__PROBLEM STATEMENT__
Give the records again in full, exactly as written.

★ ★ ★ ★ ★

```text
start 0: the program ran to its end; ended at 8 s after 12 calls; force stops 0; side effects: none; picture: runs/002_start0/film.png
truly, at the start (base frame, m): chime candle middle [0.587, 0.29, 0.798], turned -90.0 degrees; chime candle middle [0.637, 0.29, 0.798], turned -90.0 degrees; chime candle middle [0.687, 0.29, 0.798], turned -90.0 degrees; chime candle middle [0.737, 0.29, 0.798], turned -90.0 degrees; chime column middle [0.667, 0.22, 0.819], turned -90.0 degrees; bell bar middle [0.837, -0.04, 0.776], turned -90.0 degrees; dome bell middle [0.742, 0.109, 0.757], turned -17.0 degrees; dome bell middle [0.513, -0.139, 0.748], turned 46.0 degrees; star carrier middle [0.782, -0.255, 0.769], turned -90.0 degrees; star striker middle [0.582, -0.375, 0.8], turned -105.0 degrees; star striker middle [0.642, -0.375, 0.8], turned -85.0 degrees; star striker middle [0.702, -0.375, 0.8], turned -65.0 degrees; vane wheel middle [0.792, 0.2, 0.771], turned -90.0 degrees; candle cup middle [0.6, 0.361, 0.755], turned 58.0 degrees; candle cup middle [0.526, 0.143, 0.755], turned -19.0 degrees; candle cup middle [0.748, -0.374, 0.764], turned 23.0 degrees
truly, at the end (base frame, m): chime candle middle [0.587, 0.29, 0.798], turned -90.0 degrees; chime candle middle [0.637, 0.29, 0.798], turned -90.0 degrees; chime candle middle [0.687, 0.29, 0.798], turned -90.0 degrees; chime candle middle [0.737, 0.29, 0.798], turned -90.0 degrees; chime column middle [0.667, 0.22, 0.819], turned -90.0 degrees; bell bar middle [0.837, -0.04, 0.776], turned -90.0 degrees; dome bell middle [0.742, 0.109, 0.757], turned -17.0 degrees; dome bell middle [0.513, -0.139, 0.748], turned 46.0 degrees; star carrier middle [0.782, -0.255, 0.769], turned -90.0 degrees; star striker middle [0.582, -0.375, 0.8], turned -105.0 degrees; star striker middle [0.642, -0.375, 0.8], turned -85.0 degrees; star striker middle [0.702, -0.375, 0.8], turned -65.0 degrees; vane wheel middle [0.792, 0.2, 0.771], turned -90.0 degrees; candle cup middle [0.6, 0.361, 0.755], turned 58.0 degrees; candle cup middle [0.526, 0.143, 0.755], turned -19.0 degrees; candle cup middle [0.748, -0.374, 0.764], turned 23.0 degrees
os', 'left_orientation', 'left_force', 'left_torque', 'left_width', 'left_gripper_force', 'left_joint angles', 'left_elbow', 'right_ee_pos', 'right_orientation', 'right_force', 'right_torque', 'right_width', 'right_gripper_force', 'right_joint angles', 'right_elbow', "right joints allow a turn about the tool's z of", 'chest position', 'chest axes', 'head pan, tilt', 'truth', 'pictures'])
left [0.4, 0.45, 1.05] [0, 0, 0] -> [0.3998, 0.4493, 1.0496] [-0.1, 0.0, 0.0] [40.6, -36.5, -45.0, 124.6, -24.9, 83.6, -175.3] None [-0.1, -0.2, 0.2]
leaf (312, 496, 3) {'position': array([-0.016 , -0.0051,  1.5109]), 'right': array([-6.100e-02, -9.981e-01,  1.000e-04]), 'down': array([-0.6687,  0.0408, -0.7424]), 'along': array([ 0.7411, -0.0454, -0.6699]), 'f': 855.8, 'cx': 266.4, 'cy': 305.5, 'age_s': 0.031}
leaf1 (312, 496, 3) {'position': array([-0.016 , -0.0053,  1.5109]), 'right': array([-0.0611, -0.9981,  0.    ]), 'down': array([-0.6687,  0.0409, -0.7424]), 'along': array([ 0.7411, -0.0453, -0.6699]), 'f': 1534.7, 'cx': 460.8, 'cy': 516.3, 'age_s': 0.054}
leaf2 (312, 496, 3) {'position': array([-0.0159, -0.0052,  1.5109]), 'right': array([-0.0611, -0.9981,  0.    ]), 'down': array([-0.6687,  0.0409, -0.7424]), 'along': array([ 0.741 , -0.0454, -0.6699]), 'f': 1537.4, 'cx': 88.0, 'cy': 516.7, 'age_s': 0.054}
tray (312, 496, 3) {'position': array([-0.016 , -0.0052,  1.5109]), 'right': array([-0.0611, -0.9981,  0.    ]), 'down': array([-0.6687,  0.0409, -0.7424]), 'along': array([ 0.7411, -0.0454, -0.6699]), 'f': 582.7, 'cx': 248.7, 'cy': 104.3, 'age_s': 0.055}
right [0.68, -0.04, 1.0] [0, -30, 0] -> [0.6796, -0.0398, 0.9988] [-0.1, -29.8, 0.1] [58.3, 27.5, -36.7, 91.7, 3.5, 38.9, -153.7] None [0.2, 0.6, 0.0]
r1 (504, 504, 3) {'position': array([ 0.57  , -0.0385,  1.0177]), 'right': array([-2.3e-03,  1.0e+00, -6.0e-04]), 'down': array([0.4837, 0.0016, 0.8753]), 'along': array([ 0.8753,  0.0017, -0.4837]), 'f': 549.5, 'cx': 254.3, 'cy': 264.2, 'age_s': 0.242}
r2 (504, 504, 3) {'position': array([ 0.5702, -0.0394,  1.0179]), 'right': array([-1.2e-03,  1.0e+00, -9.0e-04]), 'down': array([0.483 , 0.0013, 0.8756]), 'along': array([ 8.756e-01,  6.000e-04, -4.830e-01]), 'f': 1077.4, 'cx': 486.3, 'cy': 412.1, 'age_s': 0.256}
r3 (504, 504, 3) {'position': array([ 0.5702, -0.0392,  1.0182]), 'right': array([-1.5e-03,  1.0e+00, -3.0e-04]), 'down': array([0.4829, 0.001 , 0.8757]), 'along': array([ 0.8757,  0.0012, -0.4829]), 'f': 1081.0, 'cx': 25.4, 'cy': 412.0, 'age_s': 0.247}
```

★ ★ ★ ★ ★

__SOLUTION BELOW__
```text
start 0: the program ran to its end; ended at 8 s after 12 calls; force stops 0; side effects: none; picture: runs/002_start0/film.png
truly, at the start (base frame, m): chime candle middle [0.587, 0.29, 0.798], turned -90.0 degrees; chime candle middle [0.637, 0.29, 0.798], turned -90.0 degrees; chime candle middle [0.687, 0.29, 0.798], turned -90.0 degrees; chime candle middle [0.737, 0.29, 0.798], turned -90.0 degrees; chime column middle [0.667, 0.22, 0.819], turned -90.0 degrees; bell bar middle [0.837, -0.04, 0.776], turned -90.0 degrees; dome bell middle [0.742, 0.109, 0.757], turned -17.0 degrees; dome bell middle [0.513, -0.139, 0.748], turned 46.0 degrees; star carrier middle [0.782, -0.255, 0.769], turned -90.0 degrees; star striker middle [0.582, -0.375, 0.8], turned -105.0 degrees; star striker middle [0.642, -0.375, 0.8], turned -85.0 degrees; star striker middle [0.702, -0.375, 0.8], turned -65.0 degrees; vane wheel middle [0.792, 0.2, 0.771], turned -90.0 degrees; candle cup middle [0.6, 0.361, 0.755], turned 58.0 degrees; candle cup middle [0.526, 0.143, 0.755], turned -19.0 degrees; candle cup middle [0.748, -0.374, 0.764], turned 23.0 degrees
truly, at the end (base frame, m): chime candle middle [0.587, 0.29, 0.798], turned -90.0 degrees; chime candle middle [0.637, 0.29, 0.798], turned -90.0 degrees; chime candle middle [0.687, 0.29, 0.798], turned -90.0 degrees; chime candle middle [0.737, 0.29, 0.798], turned -90.0 degrees; chime column middle [0.667, 0.22, 0.819], turned -90.0 degrees; bell bar middle [0.837, -0.04, 0.776], turned -90.0 degrees; dome bell middle [0.742, 0.109, 0.757], turned -17.0 degrees; dome bell middle [0.513, -0.139, 0.748], turned 46.0 degrees; star carrier middle [0.782, -0.255, 0.769], turned -90.0 degrees; star striker middle [0.582, -0.375, 0.8], turned -105.0 degrees; star striker middle [0.642, -0.375, 0.8], turned -85.0 degrees; star striker middle [0.702, -0.375, 0.8], turned -65.0 degrees; vane wheel middle [0.792, 0.2, 0.771], turned -90.0 degrees; candle cup middle [0.6, 0.361, 0.755], turned 58.0 degrees; candle cup middle [0.526, 0.143, 0.755], turned -19.0 degrees; candle cup middle [0.748, -0.374, 0.764], turned 23.0 degrees
os', 'left_orientation', 'left_force', 'left_torque', 'left_width', 'left_gripper_force', 'left_joint angles', 'left_elbow', 'right_ee_pos', 'right_orientation', 'right_force', 'right_torque', 'right_width', 'right_gripper_force', 'right_joint angles', 'right_elbow', "right joints allow a turn about the tool's z of", 'chest position', 'chest axes', 'head pan, tilt', 'truth', 'pictures'])
left [0.4, 0.45, 1.05] [0, 0, 0] -> [0.3998, 0.4493, 1.0496] [-0.1, 0.0, 0.0] [40.6, -36.5, -45.0, 124.6, -24.9, 83.6, -175.3] None [-0.1, -0.2, 0.2]
leaf (312, 496, 3) {'position': array([-0.016 , -0.0051,  1.5109]), 'right': array([-6.100e-02, -9.981e-01,  1.000e-04]), 'down': array([-0.6687,  0.0408, -0.7424]), 'along': array([ 0.7411, -0.0454, -0.6699]), 'f': 855.8, 'cx': 266.4, 'cy': 305.5, 'age_s': 0.031}
leaf1 (312, 496, 3) {'position': array([-0.016 , -0.0053,  1.5109]), 'right': array([-0.0611, -0.9981,  0.    ]), 'down': array([-0.6687,  0.0409, -0.7424]), 'along': array([ 0.7411, -0.0453, -0.6699]), 'f': 1534.7, 'cx': 460.8, 'cy': 516.3, 'age_s': 0.054}
leaf2 (312, 496, 3) {'position': array([-0.0159, -0.0052,  1.5109]), 'right': array([-0.0611, -0.9981,  0.    ]), 'down': array([-0.6687,  0.0409, -0.7424]), 'along': array([ 0.741 , -0.0454, -0.6699]), 'f': 1537.4, 'cx': 88.0, 'cy': 516.7, 'age_s': 0.054}
tray (312, 496, 3) {'position': array([-0.016 , -0.0052,  1.5109]), 'right': array([-0.0611, -0.9981,  0.    ]), 'down': array([-0.6687,  0.0409, -0.7424]), 'along': array([ 0.7411, -0.0454, -0.6699]), 'f': 582.7, 'cx': 248.7, 'cy': 104.3, 'age_s': 0.055}
right [0.68, -0.04, 1.0] [0, -30, 0] -> [0.6796, -0.0398, 0.9988] [-0.1, -29.8, 0.1] [58.3, 27.5, -36.7, 91.7, 3.5, 38.9, -153.7] None [0.2, 0.6, 0.0]
r1 (504, 504, 3) {'position': array([ 0.57  , -0.0385,  1.0177]), 'right': array([-2.3e-03,  1.0e+00, -6.0e-04]), 'down': array([0.4837, 0.0016, 0.8753]), 'along': array([ 0.8753,  0.0017, -0.4837]), 'f': 549.5, 'cx': 254.3, 'cy': 264.2, 'age_s': 0.242}
r2 (504, 504, 3) {'position': array([ 0.5702, -0.0394,  1.0179]), 'right': array([-1.2e-03,  1.0e+00, -9.0e-04]), 'down': array([0.483 , 0.0013, 0.8756]), 'along': array([ 8.756e-01,  6.000e-04, -4.830e-01]), 'f': 1077.4, 'cx': 486.3, 'cy': 412.1, 'age_s': 0.256}
r3 (504, 504, 3) {'position': array([ 0.5702, -0.0392,  1.0182]), 'right': array([-1.5e-03,  1.0e+00, -3.0e-04]), 'down': array([0.4829, 0.001 , 0.8757]), 'along': array([ 0.8757,  0.0012, -0.4829]), 'f': 1081.0, 'cx': 25.4, 'cy': 412.0, 'age_s': 0.247}
```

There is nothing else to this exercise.